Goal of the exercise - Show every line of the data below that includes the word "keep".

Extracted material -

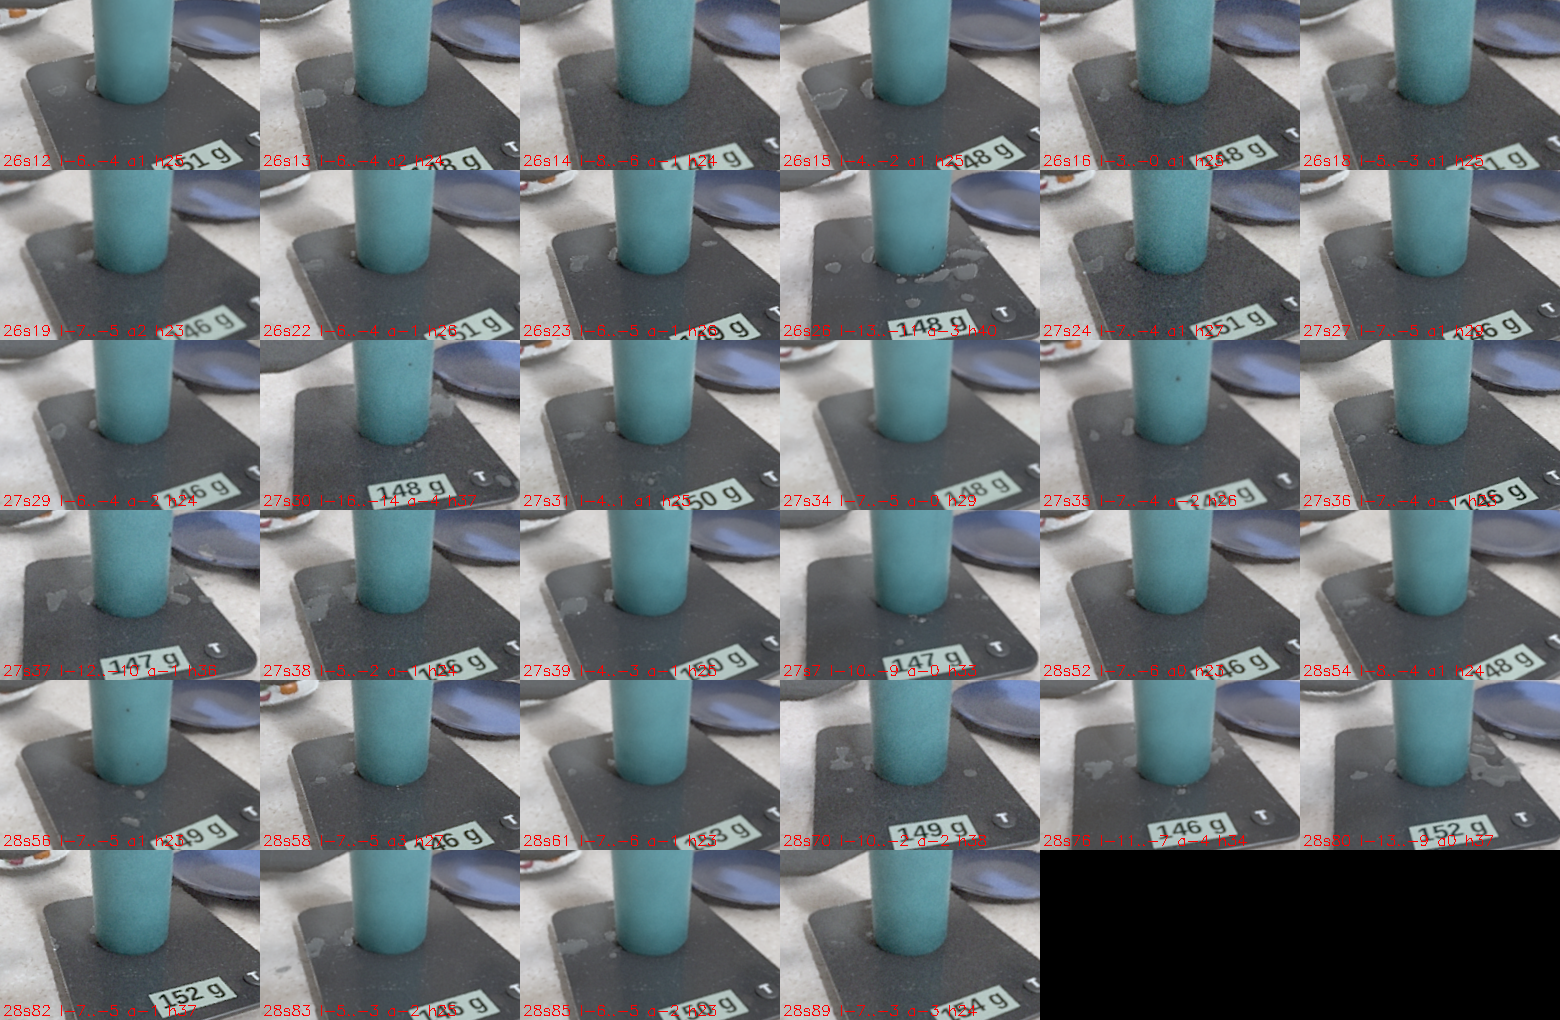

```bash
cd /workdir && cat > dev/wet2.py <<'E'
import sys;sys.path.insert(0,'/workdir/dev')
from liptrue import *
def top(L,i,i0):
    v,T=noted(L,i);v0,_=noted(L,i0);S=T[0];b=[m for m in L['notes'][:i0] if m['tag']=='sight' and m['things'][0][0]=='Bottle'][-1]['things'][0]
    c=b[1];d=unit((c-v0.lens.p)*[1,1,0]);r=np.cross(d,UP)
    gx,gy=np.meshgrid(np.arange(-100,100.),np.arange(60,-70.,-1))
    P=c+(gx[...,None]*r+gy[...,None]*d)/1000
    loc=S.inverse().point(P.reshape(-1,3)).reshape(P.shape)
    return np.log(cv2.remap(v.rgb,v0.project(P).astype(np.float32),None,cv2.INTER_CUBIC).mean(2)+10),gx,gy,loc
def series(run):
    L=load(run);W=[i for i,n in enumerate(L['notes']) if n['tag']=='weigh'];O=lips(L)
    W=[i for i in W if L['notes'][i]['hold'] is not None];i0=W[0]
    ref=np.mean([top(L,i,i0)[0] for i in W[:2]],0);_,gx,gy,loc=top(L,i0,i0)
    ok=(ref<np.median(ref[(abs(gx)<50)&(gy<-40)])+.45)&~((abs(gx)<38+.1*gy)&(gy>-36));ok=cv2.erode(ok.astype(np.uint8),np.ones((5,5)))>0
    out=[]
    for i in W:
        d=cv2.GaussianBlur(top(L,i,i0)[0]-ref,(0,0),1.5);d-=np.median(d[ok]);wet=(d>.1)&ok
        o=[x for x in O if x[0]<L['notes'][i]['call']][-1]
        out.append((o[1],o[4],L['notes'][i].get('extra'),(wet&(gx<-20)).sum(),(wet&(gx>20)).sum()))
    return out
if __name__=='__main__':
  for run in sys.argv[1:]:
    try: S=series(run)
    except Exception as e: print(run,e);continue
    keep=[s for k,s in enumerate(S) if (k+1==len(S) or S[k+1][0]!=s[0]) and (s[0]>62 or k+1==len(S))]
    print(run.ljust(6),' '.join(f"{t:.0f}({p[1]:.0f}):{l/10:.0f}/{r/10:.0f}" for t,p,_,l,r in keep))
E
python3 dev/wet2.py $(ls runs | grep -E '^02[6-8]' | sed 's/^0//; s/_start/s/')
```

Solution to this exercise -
    keep=[s for k,s in enumerate(S) if (k+1==len(S) or S[k+1][0]!=s[0]) and (s[0]>62 or k+1==len(S))]
    print(run.ljust(6),' '.join(f"{t:.0f}({p[1]:.0f}):{l/10:.0f}/{r/10:.0f}" for t,p,_,l,r in keep))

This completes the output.